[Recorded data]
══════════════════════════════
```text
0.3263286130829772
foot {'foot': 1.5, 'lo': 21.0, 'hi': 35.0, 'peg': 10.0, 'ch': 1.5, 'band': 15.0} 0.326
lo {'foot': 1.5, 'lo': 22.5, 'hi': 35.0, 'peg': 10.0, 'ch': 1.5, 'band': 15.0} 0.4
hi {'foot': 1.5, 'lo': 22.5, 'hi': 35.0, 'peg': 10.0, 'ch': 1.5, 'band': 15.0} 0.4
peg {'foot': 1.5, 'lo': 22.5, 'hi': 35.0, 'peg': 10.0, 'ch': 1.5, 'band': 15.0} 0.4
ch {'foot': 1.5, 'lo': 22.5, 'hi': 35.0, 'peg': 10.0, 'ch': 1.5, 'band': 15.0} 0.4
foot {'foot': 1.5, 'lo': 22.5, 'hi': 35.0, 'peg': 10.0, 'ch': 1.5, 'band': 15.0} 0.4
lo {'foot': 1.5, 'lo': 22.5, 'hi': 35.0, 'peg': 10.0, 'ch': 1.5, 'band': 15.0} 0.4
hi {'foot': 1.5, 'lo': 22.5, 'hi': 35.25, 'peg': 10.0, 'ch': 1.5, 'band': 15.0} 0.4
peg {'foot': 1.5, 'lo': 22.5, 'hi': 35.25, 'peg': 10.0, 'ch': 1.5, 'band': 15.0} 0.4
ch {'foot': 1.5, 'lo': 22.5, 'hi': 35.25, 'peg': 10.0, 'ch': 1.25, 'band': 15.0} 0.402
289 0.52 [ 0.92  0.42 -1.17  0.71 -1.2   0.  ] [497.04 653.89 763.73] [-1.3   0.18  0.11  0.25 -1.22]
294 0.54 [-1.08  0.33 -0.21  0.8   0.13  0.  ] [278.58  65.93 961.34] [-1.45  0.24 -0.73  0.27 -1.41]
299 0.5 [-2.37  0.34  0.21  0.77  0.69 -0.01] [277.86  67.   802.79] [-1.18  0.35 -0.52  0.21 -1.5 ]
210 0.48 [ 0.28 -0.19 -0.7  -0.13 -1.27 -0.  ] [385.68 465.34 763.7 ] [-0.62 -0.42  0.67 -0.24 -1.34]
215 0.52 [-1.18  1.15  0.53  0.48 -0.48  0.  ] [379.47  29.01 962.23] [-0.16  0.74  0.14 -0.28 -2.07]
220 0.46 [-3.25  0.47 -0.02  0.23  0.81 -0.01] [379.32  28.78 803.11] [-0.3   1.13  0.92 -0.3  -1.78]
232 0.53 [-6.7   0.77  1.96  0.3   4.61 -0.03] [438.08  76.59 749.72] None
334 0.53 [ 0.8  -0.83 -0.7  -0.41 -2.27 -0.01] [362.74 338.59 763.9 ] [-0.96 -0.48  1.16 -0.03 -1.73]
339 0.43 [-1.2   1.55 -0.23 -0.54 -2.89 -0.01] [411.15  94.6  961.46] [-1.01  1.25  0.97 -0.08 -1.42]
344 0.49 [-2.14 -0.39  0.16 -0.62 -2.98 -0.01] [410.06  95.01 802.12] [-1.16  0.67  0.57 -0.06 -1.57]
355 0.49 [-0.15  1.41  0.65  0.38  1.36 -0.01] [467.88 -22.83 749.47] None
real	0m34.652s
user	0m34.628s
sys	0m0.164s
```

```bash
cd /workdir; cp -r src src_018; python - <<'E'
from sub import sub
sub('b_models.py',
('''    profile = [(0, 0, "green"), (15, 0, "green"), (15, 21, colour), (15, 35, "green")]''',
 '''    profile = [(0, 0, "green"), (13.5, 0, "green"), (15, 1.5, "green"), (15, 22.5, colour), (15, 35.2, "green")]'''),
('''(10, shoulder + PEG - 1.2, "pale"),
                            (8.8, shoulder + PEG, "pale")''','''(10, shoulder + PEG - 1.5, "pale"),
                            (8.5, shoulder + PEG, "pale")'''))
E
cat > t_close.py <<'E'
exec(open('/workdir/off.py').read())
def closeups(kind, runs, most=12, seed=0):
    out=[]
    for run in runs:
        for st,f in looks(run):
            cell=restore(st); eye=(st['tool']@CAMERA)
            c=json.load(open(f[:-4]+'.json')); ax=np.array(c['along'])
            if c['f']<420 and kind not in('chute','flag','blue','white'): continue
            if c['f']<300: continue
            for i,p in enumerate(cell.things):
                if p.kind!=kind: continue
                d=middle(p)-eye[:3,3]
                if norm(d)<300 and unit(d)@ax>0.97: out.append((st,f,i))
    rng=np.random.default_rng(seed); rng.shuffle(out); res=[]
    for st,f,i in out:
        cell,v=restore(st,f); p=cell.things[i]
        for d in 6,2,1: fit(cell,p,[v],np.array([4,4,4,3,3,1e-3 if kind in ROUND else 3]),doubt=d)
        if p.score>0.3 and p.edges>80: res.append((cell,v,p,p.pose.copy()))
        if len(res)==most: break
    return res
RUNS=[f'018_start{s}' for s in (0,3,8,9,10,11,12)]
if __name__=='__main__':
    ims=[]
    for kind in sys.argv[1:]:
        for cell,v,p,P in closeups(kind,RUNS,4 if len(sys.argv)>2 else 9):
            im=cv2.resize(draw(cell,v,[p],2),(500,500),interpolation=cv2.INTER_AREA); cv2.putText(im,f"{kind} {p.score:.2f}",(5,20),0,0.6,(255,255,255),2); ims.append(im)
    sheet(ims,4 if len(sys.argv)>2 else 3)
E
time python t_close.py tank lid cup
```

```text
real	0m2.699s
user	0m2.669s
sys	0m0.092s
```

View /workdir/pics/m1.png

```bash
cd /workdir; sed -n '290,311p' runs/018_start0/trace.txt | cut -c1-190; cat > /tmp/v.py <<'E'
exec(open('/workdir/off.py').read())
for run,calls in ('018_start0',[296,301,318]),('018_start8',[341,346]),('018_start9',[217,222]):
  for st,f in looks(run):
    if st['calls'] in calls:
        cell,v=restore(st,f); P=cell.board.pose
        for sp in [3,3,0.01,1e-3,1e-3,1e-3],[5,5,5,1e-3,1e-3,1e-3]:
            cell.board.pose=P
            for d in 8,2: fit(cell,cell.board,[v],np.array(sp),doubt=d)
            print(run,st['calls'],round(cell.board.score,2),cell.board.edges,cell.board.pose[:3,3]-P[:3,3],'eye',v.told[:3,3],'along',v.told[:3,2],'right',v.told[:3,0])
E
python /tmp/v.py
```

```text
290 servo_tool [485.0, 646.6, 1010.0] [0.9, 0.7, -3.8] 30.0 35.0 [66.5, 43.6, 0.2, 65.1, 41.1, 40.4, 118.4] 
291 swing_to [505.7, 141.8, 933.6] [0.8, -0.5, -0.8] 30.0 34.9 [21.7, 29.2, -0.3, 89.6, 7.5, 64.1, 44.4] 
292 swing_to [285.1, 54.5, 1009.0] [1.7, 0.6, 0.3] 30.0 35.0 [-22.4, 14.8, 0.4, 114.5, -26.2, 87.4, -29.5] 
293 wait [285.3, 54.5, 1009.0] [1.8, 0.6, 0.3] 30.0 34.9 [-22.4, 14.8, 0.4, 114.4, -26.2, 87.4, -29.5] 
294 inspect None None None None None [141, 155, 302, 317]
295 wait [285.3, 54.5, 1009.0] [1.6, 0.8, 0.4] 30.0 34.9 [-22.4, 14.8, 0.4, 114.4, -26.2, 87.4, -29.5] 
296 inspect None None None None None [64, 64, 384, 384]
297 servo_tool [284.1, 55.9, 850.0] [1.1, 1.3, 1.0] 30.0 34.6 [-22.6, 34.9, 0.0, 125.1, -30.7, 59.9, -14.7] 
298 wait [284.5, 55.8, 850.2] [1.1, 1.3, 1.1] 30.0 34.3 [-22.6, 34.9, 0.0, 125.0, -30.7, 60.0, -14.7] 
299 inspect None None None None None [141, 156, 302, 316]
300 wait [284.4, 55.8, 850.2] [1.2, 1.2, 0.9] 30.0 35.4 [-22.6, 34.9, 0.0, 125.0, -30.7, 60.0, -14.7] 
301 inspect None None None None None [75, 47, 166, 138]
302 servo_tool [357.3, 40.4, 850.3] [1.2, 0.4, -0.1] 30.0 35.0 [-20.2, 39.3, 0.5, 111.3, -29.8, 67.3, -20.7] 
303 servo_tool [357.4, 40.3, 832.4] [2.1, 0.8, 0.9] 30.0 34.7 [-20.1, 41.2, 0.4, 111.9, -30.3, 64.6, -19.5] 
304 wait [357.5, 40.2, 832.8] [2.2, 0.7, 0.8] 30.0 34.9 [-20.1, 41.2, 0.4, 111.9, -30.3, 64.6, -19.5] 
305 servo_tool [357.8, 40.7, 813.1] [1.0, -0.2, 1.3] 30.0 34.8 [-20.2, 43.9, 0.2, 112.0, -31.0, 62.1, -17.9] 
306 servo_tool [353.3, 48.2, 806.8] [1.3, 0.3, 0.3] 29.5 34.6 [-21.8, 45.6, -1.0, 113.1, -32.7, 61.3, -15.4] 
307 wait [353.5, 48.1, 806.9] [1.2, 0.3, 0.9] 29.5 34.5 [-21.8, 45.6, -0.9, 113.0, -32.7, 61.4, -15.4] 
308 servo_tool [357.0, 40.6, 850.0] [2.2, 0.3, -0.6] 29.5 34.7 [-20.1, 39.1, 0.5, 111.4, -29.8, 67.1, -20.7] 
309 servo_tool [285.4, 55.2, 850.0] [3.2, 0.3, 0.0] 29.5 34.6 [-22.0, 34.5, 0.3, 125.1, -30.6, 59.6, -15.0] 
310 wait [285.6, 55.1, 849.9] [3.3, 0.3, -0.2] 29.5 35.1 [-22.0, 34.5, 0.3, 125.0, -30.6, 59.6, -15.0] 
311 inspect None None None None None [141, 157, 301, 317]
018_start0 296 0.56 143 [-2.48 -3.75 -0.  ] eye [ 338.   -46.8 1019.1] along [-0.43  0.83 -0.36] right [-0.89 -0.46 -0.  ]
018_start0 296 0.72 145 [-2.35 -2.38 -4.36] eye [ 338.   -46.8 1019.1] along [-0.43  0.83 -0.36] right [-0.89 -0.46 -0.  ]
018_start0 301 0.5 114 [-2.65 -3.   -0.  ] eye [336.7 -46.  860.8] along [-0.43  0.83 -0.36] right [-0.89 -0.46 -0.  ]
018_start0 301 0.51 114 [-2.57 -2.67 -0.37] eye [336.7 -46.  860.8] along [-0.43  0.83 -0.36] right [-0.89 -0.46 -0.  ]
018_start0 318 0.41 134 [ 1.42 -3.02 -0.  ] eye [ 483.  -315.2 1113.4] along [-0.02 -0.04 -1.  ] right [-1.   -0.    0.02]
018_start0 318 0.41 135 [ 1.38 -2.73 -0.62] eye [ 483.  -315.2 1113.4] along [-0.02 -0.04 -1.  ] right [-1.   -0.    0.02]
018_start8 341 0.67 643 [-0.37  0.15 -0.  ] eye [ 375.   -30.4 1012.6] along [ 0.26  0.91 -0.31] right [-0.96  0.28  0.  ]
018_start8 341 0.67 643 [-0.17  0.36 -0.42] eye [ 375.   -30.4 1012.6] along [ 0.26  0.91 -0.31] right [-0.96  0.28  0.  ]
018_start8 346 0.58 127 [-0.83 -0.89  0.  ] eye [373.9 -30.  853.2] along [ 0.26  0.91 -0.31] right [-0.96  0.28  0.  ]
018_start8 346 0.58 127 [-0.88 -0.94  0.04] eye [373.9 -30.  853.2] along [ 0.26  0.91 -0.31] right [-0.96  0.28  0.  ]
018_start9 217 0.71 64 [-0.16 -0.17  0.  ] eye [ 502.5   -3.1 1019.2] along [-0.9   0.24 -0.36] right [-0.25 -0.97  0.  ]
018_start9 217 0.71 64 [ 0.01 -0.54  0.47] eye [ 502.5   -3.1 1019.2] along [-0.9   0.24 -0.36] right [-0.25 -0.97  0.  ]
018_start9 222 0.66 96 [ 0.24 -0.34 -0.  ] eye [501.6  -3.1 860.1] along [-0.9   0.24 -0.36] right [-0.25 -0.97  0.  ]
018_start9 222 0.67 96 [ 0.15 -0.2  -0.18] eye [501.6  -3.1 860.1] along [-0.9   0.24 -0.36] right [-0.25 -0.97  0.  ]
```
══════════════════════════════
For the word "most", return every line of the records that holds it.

def closeups(kind, runs, most=12, seed=0):
        if len(res)==most: break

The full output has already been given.